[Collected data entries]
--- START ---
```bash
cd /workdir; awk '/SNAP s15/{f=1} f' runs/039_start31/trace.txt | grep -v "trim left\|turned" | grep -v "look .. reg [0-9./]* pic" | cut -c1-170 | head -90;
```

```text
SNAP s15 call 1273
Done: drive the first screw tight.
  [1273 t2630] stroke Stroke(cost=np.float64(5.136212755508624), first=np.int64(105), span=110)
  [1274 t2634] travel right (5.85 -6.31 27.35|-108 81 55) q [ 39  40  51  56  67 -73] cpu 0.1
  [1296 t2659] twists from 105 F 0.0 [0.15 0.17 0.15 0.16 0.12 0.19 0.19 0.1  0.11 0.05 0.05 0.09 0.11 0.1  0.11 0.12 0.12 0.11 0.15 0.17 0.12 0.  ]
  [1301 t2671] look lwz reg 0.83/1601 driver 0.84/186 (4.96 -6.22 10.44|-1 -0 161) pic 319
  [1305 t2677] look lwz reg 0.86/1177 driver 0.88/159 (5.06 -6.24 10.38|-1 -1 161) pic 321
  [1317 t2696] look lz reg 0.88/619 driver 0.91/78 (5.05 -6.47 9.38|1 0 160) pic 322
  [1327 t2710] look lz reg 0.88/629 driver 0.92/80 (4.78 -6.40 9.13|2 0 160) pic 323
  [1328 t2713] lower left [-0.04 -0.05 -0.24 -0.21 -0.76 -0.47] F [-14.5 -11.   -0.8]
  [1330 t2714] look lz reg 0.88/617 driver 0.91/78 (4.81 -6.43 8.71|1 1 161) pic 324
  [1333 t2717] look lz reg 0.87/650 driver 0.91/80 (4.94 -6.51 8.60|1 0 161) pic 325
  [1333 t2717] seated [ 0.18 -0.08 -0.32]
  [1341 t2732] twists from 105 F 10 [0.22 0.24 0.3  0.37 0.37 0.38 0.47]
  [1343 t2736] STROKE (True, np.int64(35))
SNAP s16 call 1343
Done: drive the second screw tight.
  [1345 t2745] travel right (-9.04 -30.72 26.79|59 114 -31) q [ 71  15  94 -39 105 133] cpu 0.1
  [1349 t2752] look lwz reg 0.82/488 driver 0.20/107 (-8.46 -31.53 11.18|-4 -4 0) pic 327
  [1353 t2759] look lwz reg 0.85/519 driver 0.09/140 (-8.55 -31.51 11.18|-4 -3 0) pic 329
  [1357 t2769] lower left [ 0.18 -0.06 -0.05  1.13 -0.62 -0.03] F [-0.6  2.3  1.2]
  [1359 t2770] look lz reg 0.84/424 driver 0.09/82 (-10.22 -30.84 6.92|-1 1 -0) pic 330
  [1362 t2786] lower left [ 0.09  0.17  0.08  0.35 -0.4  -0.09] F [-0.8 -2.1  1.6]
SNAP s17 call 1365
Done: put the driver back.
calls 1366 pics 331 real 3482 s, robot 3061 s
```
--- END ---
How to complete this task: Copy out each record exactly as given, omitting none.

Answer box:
```bash
cd /workdir; awk '/SNAP s15/{f=1} f' runs/039_start31/trace.txt | grep -v "trim left\|turned" | grep -v "look .. reg [0-9./]* pic" | cut -c1-170 | head -90;
```

```text
SNAP s15 call 1273
Done: drive the first screw tight.
  [1273 t2630] stroke Stroke(cost=np.float64(5.136212755508624), first=np.int64(105), span=110)
  [1274 t2634] travel right (5.85 -6.31 27.35|-108 81 55) q [ 39  40  51  56  67 -73] cpu 0.1
  [1296 t2659] twists from 105 F 0.0 [0.15 0.17 0.15 0.16 0.12 0.19 0.19 0.1  0.11 0.05 0.05 0.09 0.11 0.1  0.11 0.12 0.12 0.11 0.15 0.17 0.12 0.  ]
  [1301 t2671] look lwz reg 0.83/1601 driver 0.84/186 (4.96 -6.22 10.44|-1 -0 161) pic 319
  [1305 t2677] look lwz reg 0.86/1177 driver 0.88/159 (5.06 -6.24 10.38|-1 -1 161) pic 321
  [1317 t2696] look lz reg 0.88/619 driver 0.91/78 (5.05 -6.47 9.38|1 0 160) pic 322
  [1327 t2710] look lz reg 0.88/629 driver 0.92/80 (4.78 -6.40 9.13|2 0 160) pic 323
  [1328 t2713] lower left [-0.04 -0.05 -0.24 -0.21 -0.76 -0.47] F [-14.5 -11.   -0.8]
  [1330 t2714] look lz reg 0.88/617 driver 0.91/78 (4.81 -6.43 8.71|1 1 161) pic 324
  [1333 t2717] look lz reg 0.87/650 driver 0.91/80 (4.94 -6.51 8.60|1 0 161) pic 325
  [1333 t2717] seated [ 0.18 -0.08 -0.32]
  [1341 t2732] twists from 105 F 10 [0.22 0.24 0.3  0.37 0.37 0.38 0.47]
  [1343 t2736] STROKE (True, np.int64(35))
SNAP s16 call 1343
Done: drive the second screw tight.
  [1345 t2745] travel right (-9.04 -30.72 26.79|59 114 -31) q [ 71  15  94 -39 105 133] cpu 0.1
  [1349 t2752] look lwz reg 0.82/488 driver 0.20/107 (-8.46 -31.53 11.18|-4 -4 0) pic 327
  [1353 t2759] look lwz reg 0.85/519 driver 0.09/140 (-8.55 -31.51 11.18|-4 -3 0) pic 329
  [1357 t2769] lower left [ 0.18 -0.06 -0.05  1.13 -0.62 -0.03] F [-0.6  2.3  1.2]
  [1359 t2770] look lz reg 0.84/424 driver 0.09/82 (-10.22 -30.84 6.92|-1 1 -0) pic 330
  [1362 t2786] lower left [ 0.09  0.17  0.08  0.35 -0.4  -0.09] F [-0.8 -2.1  1.6]
SNAP s17 call 1365
Done: put the driver back.
calls 1366 pics 331 real 3482 s, robot 3061 s
```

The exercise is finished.